Finally a solution

By Mike Hall, December 19, 2015

The XMark Theatre chain has long been recognized as a leader in movie management circles. They brought us reserved seating with waiters, free popcorn and drinks, and online purchasing of tickets. Their latest invention was announced by Cody (head usher) tonight as he introduced the film Bridge of Spies starring Tom Hanks. He reinforced the fact that the theatre highly supports the idea of no cell phone use which includes no texting after the previews. What came next was a shocker. Cody said that XMark had decided to act on a suggestion from a very young former moviegoer and rollout a revolutionary plan in early 2016. He noted that the chain had never really been serious about a no tolerance policy of
cretin patrons who disrupt everyone within ten yards of them by incessant and obnoxious popcorn bag noise. ‘This…..he said, is about to change.
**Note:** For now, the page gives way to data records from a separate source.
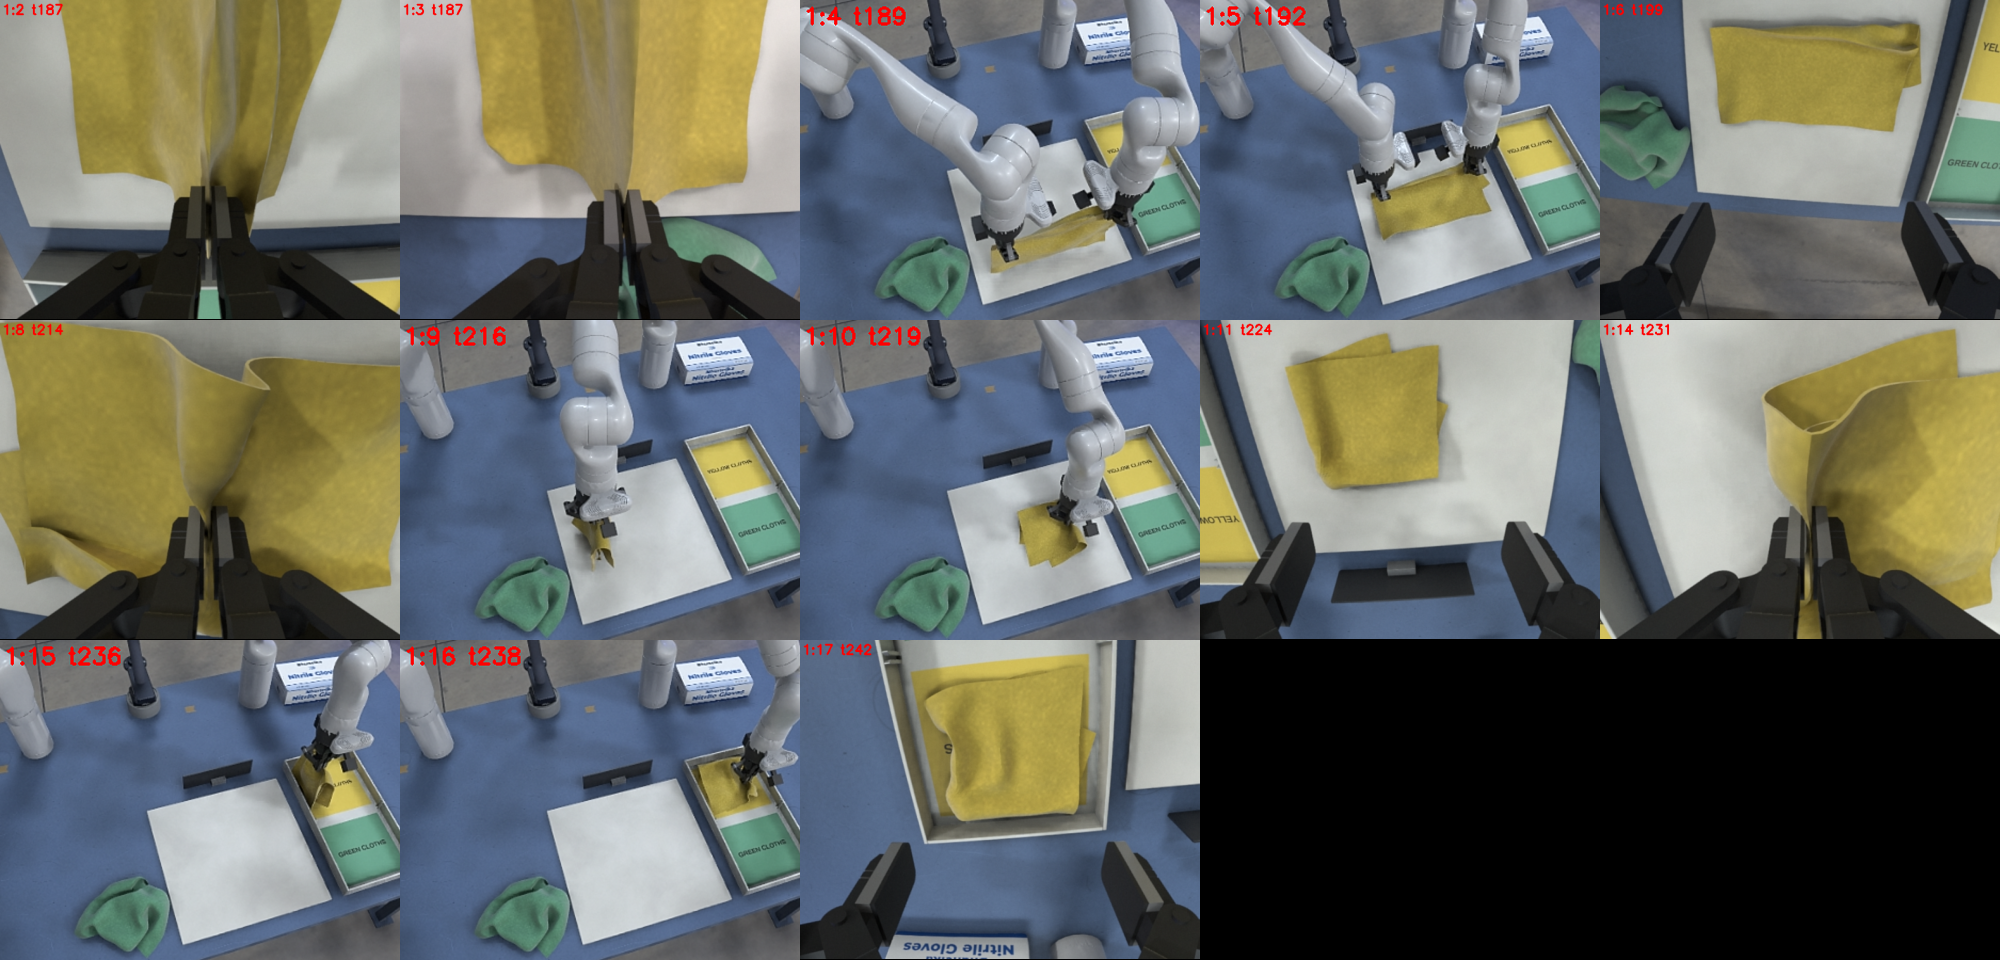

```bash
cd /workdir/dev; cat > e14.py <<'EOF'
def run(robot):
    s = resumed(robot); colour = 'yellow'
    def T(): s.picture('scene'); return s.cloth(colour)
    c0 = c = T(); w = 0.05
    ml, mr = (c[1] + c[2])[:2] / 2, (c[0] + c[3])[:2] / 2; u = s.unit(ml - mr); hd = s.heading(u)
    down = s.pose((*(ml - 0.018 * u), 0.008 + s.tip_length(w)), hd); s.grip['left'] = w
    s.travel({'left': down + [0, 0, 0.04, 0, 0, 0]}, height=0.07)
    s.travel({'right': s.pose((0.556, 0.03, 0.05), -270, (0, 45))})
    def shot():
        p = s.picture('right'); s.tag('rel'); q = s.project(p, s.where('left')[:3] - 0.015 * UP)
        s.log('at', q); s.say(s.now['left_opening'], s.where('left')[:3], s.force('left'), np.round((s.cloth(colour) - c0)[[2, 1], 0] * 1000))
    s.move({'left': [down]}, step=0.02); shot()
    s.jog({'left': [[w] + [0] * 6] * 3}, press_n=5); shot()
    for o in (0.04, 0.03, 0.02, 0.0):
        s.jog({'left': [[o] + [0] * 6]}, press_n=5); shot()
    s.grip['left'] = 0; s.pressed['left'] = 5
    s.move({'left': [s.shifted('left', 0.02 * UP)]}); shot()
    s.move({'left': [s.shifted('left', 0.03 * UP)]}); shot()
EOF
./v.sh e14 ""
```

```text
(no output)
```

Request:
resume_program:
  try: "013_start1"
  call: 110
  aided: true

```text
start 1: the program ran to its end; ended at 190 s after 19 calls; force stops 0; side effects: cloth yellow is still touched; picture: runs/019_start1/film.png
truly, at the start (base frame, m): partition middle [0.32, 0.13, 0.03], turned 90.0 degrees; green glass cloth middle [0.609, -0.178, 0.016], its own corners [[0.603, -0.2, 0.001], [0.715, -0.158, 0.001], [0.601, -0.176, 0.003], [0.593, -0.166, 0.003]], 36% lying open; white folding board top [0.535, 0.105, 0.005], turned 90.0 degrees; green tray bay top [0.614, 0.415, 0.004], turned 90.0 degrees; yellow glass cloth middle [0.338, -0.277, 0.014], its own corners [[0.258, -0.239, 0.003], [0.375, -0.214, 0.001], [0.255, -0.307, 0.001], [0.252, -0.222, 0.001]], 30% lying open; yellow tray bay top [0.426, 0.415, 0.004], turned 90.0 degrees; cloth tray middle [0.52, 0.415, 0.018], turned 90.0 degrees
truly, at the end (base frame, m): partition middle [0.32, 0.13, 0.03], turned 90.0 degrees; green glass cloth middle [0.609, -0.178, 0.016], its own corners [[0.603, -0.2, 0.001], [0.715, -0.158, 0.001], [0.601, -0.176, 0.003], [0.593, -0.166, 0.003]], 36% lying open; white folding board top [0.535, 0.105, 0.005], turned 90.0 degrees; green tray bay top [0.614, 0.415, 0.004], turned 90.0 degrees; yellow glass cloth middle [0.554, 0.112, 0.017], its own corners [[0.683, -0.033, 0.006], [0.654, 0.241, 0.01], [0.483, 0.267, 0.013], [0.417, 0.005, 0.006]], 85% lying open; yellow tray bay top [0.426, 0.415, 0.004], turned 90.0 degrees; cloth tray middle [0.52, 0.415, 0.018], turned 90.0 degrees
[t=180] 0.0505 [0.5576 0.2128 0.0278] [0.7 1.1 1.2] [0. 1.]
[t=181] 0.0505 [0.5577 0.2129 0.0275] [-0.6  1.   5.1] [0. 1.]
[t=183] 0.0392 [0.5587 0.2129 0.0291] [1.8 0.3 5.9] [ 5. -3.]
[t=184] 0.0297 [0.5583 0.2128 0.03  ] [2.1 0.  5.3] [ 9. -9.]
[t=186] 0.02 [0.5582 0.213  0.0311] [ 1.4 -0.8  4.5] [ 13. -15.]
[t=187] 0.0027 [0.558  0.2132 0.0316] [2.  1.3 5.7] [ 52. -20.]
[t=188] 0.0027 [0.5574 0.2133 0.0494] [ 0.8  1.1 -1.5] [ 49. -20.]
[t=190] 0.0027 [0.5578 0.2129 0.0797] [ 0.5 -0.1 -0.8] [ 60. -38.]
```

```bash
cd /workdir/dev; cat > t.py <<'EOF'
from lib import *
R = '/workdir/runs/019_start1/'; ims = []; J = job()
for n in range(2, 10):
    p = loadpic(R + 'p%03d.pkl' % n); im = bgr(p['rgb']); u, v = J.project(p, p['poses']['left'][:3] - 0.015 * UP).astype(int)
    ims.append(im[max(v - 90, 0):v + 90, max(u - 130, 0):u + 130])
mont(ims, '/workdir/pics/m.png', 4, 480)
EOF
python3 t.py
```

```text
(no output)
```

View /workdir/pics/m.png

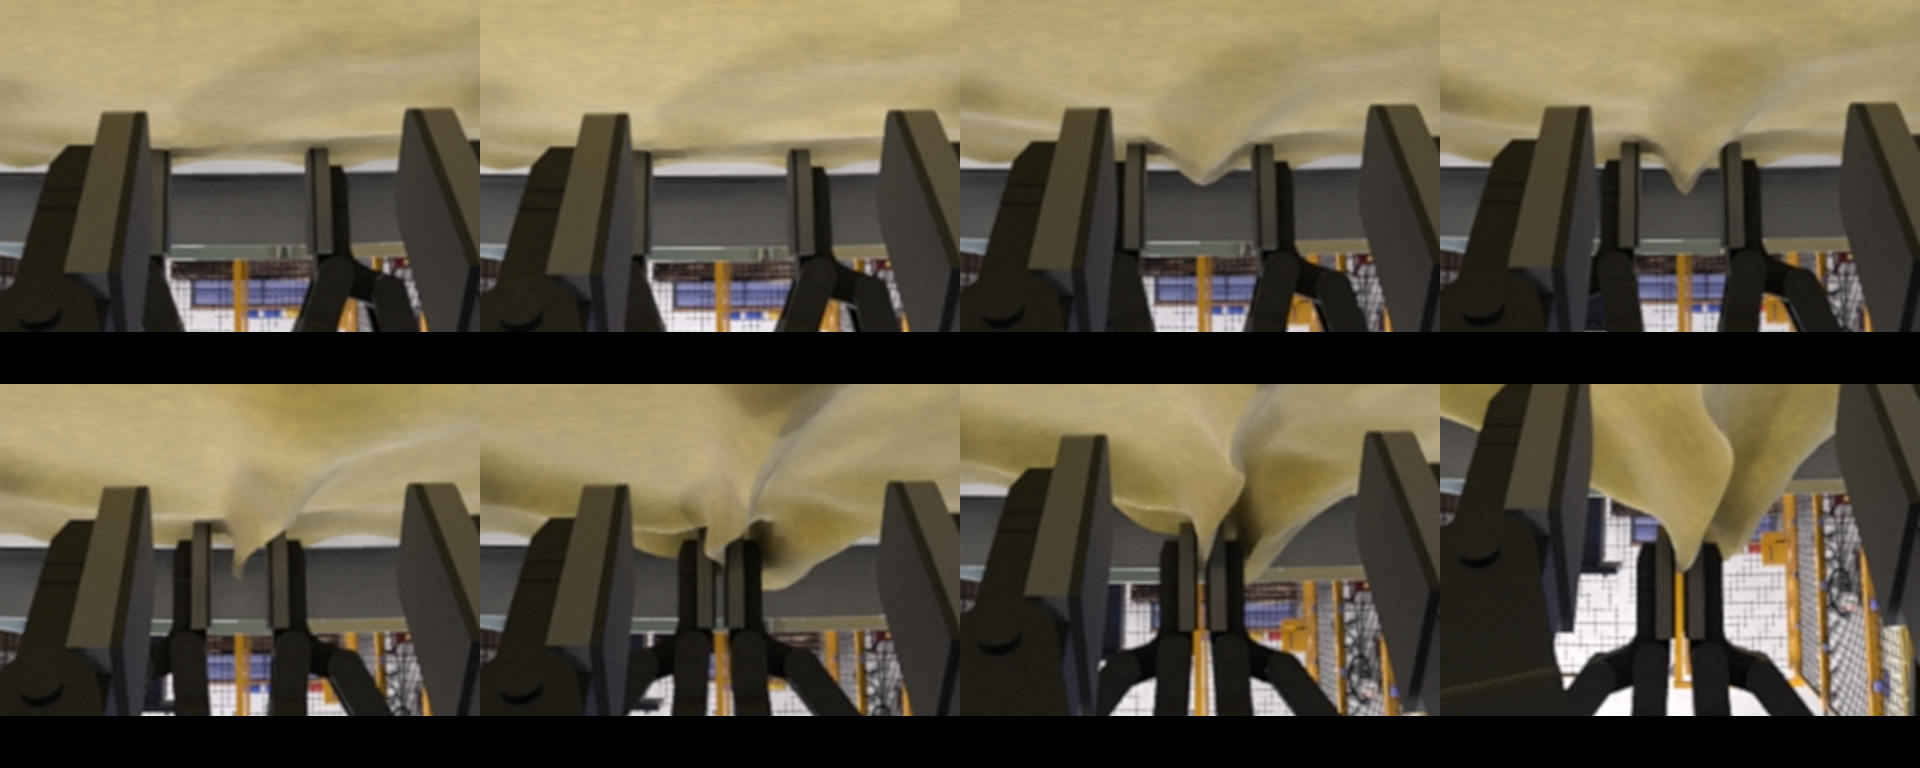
We will be installing keypads on each arm rest for your convenience. There will also be a retractable roof installed shortly after Christmas. Customers will be warned in the introduction that the moronic rustling of popcorn bags after previews will result in an ejection from the movie. Here’s how it works….anyone near the offending clueless patron can punch in the seat number of the fool
and the retractable roof will be activated. Once opened, the offender will be ejected in ten seconds like a fighter pilot in a doomed jet. Complimentary parachutes will be available to anyone who has a history of rudeness and intelligence rivaling the boxer Mike Tyson. We believe this will solve the problem and encourage folks to bring ear muffs and a heavy winter coat in case the ejection process is needed.

** the very young former moviegoer changed seat locations three times tonight in the first thirty minutes and spent the rest of the time in the lobby. The manager informed him that the Saturday before Christmas has always been designated as Moron at The Movie Night.